2012: An Election Of Generations

Whether you are a Republican or a Democrat, you really can’t overlook the fact that the topic of generations has dominated much of the political campaign dialogue.

Whether you are a Republican or a Democrat, you really can’t overlook the fact that the topic of generations has dominated much of the political campaign dialogue.

I tuned into both the Republican National Convention and Democratic National Convention and lost count at how many times both parties referenced the significance of younger generations.

This isn’t all that surprising. Generations X (1965-1981) and Y (1982-1995) are key to the future success of each campaign—and each political party. A combined demographic of 120 million, by 2015 they will be the majority of the workforce, consumers and decision-makers.

Interesting enough, the party divide is becoming a generational divide. USA Today explored the gap in its article, Seniors for Romney, Millennials for Obama.

Time magazine referred to the changing American voter and generation gap as follows:

The 137 million voters registered to go to the polls this November will not look like the 131 million who voted for President in 2008. And they are vastly different from the 96 million who voted the year Bill Clinton was re-elected. The U.S. has been changed by circumstance, economics, demographics and the simple passage of time. We are a youth-obsessed country that has never been older.

According to Pew Research Center’s report, The Generation Gap and the 2012 Election, younger people have voted substantially more Democratic in each election since 2004, while older voters have cast more ballots for Republican candidates in each election since 2006.

In fact, the young-old voting gap is at its largest spread since the 1972 election—around 20 percent. Not since then has generation played such a significant role in voter preferences as it has in recent elections. In 1972, Nixon was able to split the young vote with McGovern, then crushed McGovern with the over age 30 vote.  

Nevertheless, the 2012 election presents a challenging climate that’s difficult for either political party to decipher with any accuracy.

Back in 2008, the big story was how and why today’s rising Millennial Generation (a.k.a. Generation Y) voted by a large and decisive margin for the Democrats.

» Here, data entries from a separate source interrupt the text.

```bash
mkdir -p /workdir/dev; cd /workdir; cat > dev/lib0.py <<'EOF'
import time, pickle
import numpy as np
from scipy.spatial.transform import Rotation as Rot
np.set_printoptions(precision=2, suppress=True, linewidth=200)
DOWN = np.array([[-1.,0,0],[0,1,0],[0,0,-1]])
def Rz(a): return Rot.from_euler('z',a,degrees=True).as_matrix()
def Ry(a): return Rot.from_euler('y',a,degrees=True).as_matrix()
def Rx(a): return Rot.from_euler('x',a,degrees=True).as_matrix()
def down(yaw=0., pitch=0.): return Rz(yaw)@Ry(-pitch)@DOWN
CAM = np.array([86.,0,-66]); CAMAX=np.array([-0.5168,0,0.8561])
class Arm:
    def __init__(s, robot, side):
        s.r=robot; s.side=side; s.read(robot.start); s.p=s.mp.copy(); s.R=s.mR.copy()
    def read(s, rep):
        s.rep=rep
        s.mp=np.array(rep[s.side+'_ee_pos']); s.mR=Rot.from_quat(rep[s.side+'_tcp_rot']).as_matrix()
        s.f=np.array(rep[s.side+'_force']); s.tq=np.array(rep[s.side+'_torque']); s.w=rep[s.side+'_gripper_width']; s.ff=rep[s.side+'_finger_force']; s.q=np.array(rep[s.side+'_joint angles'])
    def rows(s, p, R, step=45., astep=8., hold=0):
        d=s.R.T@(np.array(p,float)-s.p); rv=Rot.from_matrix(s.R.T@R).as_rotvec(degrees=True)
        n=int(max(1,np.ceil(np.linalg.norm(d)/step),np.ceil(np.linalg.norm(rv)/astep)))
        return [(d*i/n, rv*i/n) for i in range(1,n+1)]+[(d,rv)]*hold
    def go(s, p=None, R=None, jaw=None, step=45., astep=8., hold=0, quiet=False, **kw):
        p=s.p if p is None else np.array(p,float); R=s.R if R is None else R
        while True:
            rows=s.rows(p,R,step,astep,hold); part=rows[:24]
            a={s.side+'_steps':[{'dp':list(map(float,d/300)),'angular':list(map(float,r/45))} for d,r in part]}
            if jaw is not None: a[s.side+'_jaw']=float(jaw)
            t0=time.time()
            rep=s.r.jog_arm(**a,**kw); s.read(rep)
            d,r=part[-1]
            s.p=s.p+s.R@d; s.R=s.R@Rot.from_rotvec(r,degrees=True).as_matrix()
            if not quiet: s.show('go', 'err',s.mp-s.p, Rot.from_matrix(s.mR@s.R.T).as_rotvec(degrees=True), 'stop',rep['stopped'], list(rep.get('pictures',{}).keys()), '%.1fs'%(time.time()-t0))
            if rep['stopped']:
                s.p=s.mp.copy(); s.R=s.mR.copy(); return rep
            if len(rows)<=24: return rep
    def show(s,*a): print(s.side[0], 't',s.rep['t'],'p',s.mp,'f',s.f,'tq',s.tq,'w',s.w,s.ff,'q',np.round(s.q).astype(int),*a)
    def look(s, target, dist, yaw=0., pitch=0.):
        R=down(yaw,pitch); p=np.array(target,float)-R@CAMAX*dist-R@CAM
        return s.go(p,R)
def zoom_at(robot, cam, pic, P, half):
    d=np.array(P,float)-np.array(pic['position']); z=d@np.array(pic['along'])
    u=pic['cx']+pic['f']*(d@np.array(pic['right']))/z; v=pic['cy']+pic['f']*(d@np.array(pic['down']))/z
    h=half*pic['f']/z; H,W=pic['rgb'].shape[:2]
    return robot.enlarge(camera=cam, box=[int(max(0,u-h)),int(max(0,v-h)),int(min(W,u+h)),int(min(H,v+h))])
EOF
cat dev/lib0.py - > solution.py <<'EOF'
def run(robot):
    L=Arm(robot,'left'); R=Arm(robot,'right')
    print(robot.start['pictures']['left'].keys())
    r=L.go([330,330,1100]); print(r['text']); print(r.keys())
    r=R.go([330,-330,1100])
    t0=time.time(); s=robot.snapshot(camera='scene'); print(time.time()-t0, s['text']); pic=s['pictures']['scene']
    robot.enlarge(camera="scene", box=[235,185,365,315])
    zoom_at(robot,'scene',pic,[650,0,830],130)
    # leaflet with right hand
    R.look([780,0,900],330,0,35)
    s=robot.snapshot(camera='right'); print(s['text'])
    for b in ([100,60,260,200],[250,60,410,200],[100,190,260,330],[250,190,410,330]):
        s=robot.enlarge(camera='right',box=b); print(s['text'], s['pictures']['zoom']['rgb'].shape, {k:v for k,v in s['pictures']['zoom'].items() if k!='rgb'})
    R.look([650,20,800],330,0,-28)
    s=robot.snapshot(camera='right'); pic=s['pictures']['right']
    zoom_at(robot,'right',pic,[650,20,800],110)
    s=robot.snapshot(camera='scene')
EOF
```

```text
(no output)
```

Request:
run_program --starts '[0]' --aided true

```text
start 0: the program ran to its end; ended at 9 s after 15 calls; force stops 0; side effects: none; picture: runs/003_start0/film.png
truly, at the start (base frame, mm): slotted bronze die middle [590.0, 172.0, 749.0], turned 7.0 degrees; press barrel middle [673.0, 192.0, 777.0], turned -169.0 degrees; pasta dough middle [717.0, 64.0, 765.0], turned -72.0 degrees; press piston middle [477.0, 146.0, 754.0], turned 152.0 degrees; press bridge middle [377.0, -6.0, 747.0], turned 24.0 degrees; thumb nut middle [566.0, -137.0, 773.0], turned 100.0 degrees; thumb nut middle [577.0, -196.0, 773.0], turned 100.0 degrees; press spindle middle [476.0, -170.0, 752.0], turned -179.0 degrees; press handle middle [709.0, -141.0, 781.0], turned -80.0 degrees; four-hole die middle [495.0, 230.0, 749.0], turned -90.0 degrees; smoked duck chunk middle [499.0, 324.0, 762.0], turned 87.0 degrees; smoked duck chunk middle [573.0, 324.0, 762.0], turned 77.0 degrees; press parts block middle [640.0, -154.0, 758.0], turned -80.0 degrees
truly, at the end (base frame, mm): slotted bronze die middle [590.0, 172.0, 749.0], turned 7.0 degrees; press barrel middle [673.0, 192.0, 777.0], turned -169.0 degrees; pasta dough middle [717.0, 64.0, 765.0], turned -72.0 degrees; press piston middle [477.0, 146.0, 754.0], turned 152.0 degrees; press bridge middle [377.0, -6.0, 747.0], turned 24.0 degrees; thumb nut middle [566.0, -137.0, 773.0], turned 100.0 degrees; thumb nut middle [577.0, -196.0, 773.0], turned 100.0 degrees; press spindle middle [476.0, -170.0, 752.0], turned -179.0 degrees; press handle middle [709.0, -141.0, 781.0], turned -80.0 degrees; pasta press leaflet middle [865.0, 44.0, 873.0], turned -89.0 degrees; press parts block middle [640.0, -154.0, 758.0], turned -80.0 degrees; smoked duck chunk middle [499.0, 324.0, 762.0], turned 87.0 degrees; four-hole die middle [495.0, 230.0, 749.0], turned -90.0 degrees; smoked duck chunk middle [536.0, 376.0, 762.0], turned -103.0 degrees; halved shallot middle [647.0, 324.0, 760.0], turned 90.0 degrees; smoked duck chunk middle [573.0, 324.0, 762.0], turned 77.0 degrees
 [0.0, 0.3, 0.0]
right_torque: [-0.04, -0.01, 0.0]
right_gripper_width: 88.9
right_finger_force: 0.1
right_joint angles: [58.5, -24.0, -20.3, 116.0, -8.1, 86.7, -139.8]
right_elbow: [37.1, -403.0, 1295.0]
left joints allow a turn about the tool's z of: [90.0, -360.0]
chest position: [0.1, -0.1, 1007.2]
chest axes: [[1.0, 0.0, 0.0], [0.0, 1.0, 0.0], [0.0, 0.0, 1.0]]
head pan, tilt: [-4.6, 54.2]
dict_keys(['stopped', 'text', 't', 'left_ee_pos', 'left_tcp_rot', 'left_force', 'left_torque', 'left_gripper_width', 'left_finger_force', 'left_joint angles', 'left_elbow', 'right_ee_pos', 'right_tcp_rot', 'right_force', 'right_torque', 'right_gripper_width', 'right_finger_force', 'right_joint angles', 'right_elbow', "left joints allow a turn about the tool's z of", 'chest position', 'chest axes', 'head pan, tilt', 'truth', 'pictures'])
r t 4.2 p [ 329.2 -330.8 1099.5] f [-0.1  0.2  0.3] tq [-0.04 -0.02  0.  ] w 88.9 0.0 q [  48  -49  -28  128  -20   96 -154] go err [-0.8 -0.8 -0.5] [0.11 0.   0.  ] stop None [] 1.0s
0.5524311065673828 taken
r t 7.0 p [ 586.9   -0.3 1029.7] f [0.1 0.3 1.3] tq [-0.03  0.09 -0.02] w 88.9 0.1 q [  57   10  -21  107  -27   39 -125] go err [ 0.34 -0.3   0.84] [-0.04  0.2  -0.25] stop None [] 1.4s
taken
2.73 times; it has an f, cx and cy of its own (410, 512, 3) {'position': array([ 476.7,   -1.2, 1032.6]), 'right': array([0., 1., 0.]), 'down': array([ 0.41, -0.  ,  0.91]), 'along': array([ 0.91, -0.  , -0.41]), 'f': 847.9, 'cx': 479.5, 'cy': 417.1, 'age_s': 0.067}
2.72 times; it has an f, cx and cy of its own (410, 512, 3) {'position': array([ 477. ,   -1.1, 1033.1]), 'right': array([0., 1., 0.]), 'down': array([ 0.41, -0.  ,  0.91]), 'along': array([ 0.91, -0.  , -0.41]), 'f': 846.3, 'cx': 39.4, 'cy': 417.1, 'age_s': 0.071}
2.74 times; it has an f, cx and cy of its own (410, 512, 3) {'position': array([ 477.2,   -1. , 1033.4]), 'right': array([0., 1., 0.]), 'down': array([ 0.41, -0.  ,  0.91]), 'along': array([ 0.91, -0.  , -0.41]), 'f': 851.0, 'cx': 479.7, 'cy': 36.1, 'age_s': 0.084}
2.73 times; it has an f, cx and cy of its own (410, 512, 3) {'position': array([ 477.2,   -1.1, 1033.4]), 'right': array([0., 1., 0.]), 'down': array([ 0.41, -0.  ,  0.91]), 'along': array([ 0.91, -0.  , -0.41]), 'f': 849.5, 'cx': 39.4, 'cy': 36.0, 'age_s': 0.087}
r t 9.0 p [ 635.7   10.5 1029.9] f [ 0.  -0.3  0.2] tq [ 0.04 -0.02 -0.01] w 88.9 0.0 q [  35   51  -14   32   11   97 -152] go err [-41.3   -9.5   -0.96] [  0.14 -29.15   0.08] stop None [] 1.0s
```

However, Millennials are much less engaged in politics than they were at this stage in the 2008 campaign, which could hurt the Barack Obama campaign. Furthermore, Baby Boomers and Generation X voters, who are the most anxious about the uncertain economic times, are on the fence about a second term for Obama.

Without a doubt, the Republicans are hoping to win the favor of Generation X voters, who were born between 1965 and 1981. Not long after Mitt Romney selected Paul Ryan as his running mate, the Wisconsin congressman was hailed for his status as the first Generation X candidate on a presidential ticket.

The Washington Times’ Kerry Picket wrote, “Hopefully, the Wisconsin Republican can bring a new image as opposed to the ‘slacker’ and ‘skeptical’ images Generation X has been stamped with for too long.”

Alex Castellanos, a CNN contributor, stated: “Ryan, the first Generation-X candidate on any presidential ticket, wants to turn that outdated process upside down. … On this Saturday morning in Virginia, with Romney as a father, the ‘New Republican’ may have been born.”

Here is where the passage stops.